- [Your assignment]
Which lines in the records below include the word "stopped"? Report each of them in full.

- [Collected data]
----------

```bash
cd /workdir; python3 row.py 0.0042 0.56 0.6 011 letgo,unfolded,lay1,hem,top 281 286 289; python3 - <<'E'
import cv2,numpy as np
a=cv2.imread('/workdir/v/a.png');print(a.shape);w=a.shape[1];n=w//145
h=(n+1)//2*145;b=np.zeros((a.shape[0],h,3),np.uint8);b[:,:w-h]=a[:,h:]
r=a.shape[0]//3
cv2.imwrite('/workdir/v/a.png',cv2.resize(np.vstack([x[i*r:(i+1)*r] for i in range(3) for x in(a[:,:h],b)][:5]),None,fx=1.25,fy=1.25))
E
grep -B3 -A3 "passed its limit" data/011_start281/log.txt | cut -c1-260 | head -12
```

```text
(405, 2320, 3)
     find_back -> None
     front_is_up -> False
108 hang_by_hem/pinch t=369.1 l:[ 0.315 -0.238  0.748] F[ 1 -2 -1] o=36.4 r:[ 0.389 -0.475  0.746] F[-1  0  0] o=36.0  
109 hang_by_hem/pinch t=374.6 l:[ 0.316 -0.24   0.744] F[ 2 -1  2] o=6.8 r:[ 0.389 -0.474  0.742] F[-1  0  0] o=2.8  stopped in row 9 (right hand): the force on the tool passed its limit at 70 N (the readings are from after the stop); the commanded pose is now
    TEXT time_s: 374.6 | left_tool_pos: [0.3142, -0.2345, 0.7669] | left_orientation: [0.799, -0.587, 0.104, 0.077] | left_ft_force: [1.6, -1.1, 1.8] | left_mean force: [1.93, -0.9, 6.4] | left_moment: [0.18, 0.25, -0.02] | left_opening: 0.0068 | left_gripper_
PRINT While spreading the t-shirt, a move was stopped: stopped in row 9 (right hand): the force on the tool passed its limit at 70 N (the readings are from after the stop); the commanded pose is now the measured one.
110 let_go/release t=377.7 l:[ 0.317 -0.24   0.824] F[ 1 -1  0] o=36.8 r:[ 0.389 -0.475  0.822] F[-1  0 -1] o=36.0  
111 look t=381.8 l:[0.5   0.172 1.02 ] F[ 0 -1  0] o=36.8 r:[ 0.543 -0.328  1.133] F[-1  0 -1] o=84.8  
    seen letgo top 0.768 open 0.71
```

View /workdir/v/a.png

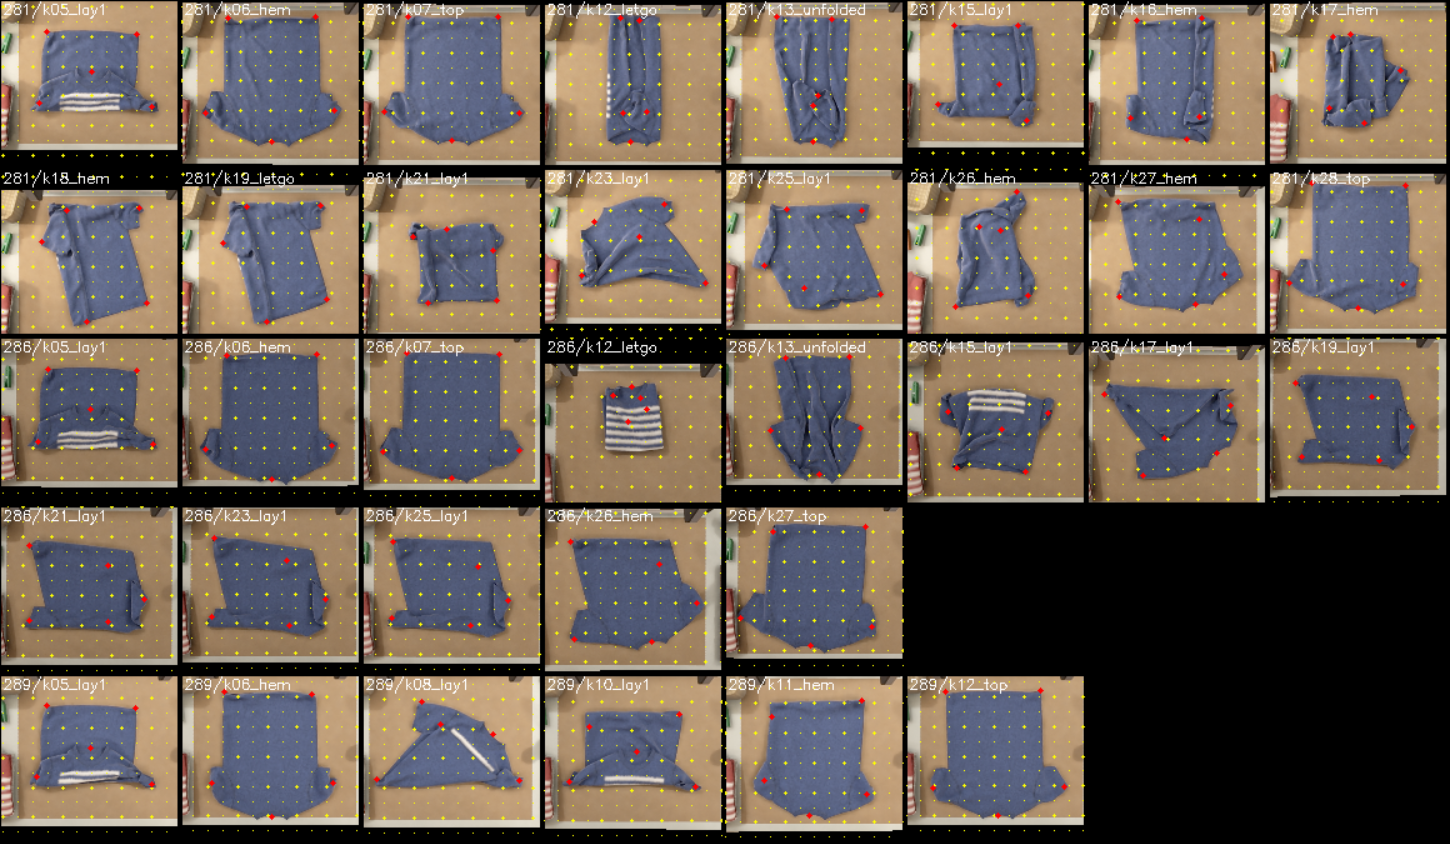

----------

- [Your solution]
109 hang_by_hem/pinch t=374.6 l:[ 0.316 -0.24   0.744] F[ 2 -1  2] o=6.8 r:[ 0.389 -0.474  0.742] F[-1  0  0] o=2.8  stopped in row 9 (right hand): the force on the tool passed its limit at 70 N (the readings are from after the stop); the commanded pose is now
PRINT While spreading the t-shirt, a move was stopped: stopped in row 9 (right hand): the force on the tool passed its limit at 70 N (the readings are from after the stop); the commanded pose is now the measured one.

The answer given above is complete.